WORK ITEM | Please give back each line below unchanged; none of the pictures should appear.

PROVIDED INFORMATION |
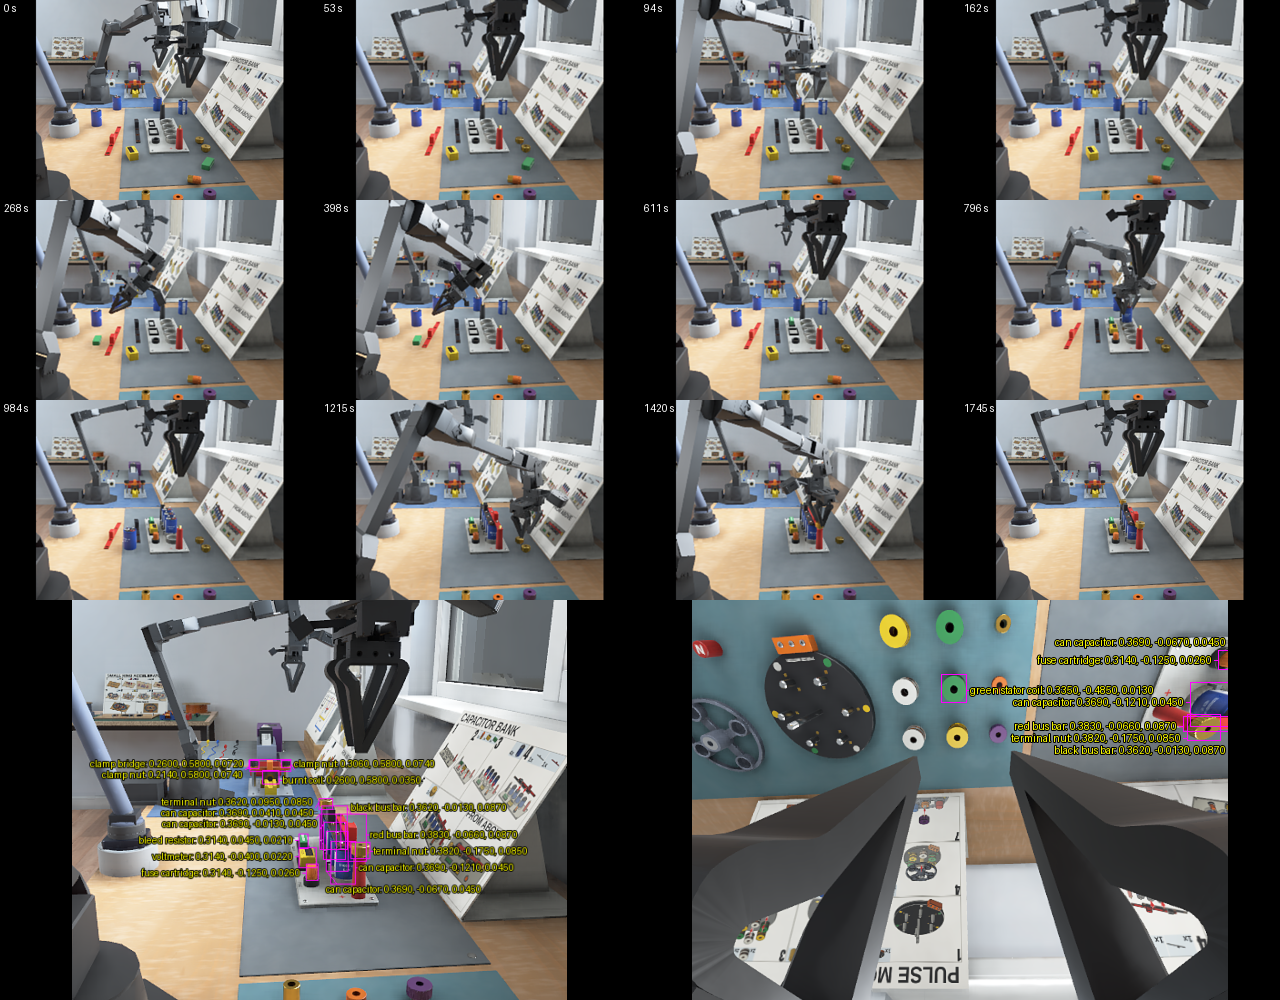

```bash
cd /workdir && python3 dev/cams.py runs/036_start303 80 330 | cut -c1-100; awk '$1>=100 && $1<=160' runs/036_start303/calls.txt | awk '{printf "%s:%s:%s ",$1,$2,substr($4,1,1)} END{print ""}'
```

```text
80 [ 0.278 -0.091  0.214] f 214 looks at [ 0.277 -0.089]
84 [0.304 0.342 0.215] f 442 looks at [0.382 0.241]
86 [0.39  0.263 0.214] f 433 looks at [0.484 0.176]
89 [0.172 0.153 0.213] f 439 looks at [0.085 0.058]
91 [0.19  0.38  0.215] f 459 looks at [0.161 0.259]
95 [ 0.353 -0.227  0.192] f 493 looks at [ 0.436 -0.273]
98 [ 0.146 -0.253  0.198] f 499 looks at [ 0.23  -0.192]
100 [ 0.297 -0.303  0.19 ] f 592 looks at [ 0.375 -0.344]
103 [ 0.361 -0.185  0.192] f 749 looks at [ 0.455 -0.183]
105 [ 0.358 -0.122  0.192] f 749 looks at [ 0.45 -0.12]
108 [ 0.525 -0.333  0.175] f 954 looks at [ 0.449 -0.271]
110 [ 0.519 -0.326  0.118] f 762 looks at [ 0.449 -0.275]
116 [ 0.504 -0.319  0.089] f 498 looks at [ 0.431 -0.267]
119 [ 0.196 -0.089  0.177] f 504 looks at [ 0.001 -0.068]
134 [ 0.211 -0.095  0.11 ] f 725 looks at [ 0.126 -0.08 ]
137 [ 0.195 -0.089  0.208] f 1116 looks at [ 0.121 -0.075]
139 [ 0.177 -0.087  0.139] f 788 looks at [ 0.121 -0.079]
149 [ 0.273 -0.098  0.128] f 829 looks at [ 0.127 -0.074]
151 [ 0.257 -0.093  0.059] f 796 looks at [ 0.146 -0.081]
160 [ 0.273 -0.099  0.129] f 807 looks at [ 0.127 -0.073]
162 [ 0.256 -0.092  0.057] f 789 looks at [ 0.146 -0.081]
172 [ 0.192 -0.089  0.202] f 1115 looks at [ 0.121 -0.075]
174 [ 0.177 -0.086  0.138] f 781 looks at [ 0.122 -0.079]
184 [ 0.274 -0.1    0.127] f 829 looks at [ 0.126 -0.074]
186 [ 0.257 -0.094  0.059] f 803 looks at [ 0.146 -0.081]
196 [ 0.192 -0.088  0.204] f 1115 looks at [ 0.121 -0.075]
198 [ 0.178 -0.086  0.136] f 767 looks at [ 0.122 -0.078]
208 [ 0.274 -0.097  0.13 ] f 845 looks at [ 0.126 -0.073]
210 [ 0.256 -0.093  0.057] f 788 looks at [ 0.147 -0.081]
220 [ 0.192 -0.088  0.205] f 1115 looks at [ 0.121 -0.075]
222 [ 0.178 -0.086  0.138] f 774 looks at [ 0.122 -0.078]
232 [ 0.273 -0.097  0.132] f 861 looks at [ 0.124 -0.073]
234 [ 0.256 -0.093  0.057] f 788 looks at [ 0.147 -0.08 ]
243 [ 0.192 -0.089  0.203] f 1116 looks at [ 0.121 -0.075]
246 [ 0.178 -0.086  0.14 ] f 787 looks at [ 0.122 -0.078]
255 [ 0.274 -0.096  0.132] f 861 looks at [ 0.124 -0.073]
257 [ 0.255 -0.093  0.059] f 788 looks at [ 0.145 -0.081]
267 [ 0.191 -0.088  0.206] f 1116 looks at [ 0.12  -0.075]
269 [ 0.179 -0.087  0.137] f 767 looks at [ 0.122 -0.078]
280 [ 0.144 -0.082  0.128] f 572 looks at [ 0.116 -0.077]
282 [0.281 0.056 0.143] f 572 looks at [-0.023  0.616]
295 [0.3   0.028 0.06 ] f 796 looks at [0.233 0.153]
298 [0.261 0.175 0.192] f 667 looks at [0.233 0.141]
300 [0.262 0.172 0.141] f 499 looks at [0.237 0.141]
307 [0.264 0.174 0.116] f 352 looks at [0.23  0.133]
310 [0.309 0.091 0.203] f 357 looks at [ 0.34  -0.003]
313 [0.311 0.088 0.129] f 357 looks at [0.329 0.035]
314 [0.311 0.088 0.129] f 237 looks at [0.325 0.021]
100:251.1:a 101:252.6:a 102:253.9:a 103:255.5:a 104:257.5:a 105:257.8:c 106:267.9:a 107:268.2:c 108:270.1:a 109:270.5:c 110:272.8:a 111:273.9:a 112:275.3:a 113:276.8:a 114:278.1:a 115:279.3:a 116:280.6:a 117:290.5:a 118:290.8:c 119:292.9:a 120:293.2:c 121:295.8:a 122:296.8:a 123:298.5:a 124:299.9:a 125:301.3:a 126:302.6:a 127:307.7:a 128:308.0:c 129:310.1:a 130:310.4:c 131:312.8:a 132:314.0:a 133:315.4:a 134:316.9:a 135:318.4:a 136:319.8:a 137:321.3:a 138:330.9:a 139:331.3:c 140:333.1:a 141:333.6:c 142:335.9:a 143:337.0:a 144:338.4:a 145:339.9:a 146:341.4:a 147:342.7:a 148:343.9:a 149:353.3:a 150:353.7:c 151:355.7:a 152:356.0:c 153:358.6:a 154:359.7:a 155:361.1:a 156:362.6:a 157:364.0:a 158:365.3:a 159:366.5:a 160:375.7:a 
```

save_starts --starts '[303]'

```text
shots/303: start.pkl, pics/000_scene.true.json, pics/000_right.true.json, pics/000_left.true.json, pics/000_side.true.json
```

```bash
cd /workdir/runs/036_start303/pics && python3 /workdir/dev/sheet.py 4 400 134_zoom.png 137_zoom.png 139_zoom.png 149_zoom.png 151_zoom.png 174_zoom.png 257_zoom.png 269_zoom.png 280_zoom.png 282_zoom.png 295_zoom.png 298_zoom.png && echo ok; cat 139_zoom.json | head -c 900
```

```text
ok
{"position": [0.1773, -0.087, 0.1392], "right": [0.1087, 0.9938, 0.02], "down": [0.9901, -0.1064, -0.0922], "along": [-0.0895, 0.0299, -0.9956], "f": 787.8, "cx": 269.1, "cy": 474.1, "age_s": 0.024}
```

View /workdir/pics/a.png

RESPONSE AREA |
```bash
cd /workdir && python3 dev/cams.py runs/036_start303 80 330 | cut -c1-100; awk '$1>=100 && $1<=160' runs/036_start303/calls.txt | awk '{printf "%s:%s:%s ",$1,$2,substr($4,1,1)} END{print ""}'
```

```text
80 [ 0.278 -0.091  0.214] f 214 looks at [ 0.277 -0.089]
84 [0.304 0.342 0.215] f 442 looks at [0.382 0.241]
86 [0.39  0.263 0.214] f 433 looks at [0.484 0.176]
89 [0.172 0.153 0.213] f 439 looks at [0.085 0.058]
91 [0.19  0.38  0.215] f 459 looks at [0.161 0.259]
95 [ 0.353 -0.227  0.192] f 493 looks at [ 0.436 -0.273]
98 [ 0.146 -0.253  0.198] f 499 looks at [ 0.23  -0.192]
100 [ 0.297 -0.303  0.19 ] f 592 looks at [ 0.375 -0.344]
103 [ 0.361 -0.185  0.192] f 749 looks at [ 0.455 -0.183]
105 [ 0.358 -0.122  0.192] f 749 looks at [ 0.45 -0.12]
108 [ 0.525 -0.333  0.175] f 954 looks at [ 0.449 -0.271]
110 [ 0.519 -0.326  0.118] f 762 looks at [ 0.449 -0.275]
116 [ 0.504 -0.319  0.089] f 498 looks at [ 0.431 -0.267]
119 [ 0.196 -0.089  0.177] f 504 looks at [ 0.001 -0.068]
134 [ 0.211 -0.095  0.11 ] f 725 looks at [ 0.126 -0.08 ]
137 [ 0.195 -0.089  0.208] f 1116 looks at [ 0.121 -0.075]
139 [ 0.177 -0.087  0.139] f 788 looks at [ 0.121 -0.079]
149 [ 0.273 -0.098  0.128] f 829 looks at [ 0.127 -0.074]
151 [ 0.257 -0.093  0.059] f 796 looks at [ 0.146 -0.081]
160 [ 0.273 -0.099  0.129] f 807 looks at [ 0.127 -0.073]
162 [ 0.256 -0.092  0.057] f 789 looks at [ 0.146 -0.081]
172 [ 0.192 -0.089  0.202] f 1115 looks at [ 0.121 -0.075]
174 [ 0.177 -0.086  0.138] f 781 looks at [ 0.122 -0.079]
184 [ 0.274 -0.1    0.127] f 829 looks at [ 0.126 -0.074]
186 [ 0.257 -0.094  0.059] f 803 looks at [ 0.146 -0.081]
196 [ 0.192 -0.088  0.204] f 1115 looks at [ 0.121 -0.075]
198 [ 0.178 -0.086  0.136] f 767 looks at [ 0.122 -0.078]
208 [ 0.274 -0.097  0.13 ] f 845 looks at [ 0.126 -0.073]
210 [ 0.256 -0.093  0.057] f 788 looks at [ 0.147 -0.081]
220 [ 0.192 -0.088  0.205] f 1115 looks at [ 0.121 -0.075]
222 [ 0.178 -0.086  0.138] f 774 looks at [ 0.122 -0.078]
232 [ 0.273 -0.097  0.132] f 861 looks at [ 0.124 -0.073]
234 [ 0.256 -0.093  0.057] f 788 looks at [ 0.147 -0.08 ]
243 [ 0.192 -0.089  0.203] f 1116 looks at [ 0.121 -0.075]
246 [ 0.178 -0.086  0.14 ] f 787 looks at [ 0.122 -0.078]
255 [ 0.274 -0.096  0.132] f 861 looks at [ 0.124 -0.073]
257 [ 0.255 -0.093  0.059] f 788 looks at [ 0.145 -0.081]
267 [ 0.191 -0.088  0.206] f 1116 looks at [ 0.12  -0.075]
269 [ 0.179 -0.087  0.137] f 767 looks at [ 0.122 -0.078]
280 [ 0.144 -0.082  0.128] f 572 looks at [ 0.116 -0.077]
282 [0.281 0.056 0.143] f 572 looks at [-0.023  0.616]
295 [0.3   0.028 0.06 ] f 796 looks at [0.233 0.153]
298 [0.261 0.175 0.192] f 667 looks at [0.233 0.141]
300 [0.262 0.172 0.141] f 499 looks at [0.237 0.141]
307 [0.264 0.174 0.116] f 352 looks at [0.23  0.133]
310 [0.309 0.091 0.203] f 357 looks at [ 0.34  -0.003]
313 [0.311 0.088 0.129] f 357 looks at [0.329 0.035]
314 [0.311 0.088 0.129] f 237 looks at [0.325 0.021]
100:251.1:a 101:252.6:a 102:253.9:a 103:255.5:a 104:257.5:a 105:257.8:c 106:267.9:a 107:268.2:c 108:270.1:a 109:270.5:c 110:272.8:a 111:273.9:a 112:275.3:a 113:276.8:a 114:278.1:a 115:279.3:a 116:280.6:a 117:290.5:a 118:290.8:c 119:292.9:a 120:293.2:c 121:295.8:a 122:296.8:a 123:298.5:a 124:299.9:a 125:301.3:a 126:302.6:a 127:307.7:a 128:308.0:c 129:310.1:a 130:310.4:c 131:312.8:a 132:314.0:a 133:315.4:a 134:316.9:a 135:318.4:a 136:319.8:a 137:321.3:a 138:330.9:a 139:331.3:c 140:333.1:a 141:333.6:c 142:335.9:a 143:337.0:a 144:338.4:a 145:339.9:a 146:341.4:a 147:342.7:a 148:343.9:a 149:353.3:a 150:353.7:c 151:355.7:a 152:356.0:c 153:358.6:a 154:359.7:a 155:361.1:a 156:362.6:a 157:364.0:a 158:365.3:a 159:366.5:a 160:375.7:a 
```

save_starts --starts '[303]'

```text
shots/303: start.pkl, pics/000_scene.true.json, pics/000_right.true.json, pics/000_left.true.json, pics/000_side.true.json
```

```bash
cd /workdir/runs/036_start303/pics && python3 /workdir/dev/sheet.py 4 400 134_zoom.png 137_zoom.png 139_zoom.png 149_zoom.png 151_zoom.png 174_zoom.png 257_zoom.png 269_zoom.png 280_zoom.png 282_zoom.png 295_zoom.png 298_zoom.png && echo ok; cat 139_zoom.json | head -c 900
```

```text
ok
{"position": [0.1773, -0.087, 0.1392], "right": [0.1087, 0.9938, 0.02], "down": [0.9901, -0.1064, -0.0922], "along": [-0.0895, 0.0299, -0.9956], "f": 787.8, "cx": 269.1, "cy": 474.1, "age_s": 0.024}
```

View /workdir/pics/a.png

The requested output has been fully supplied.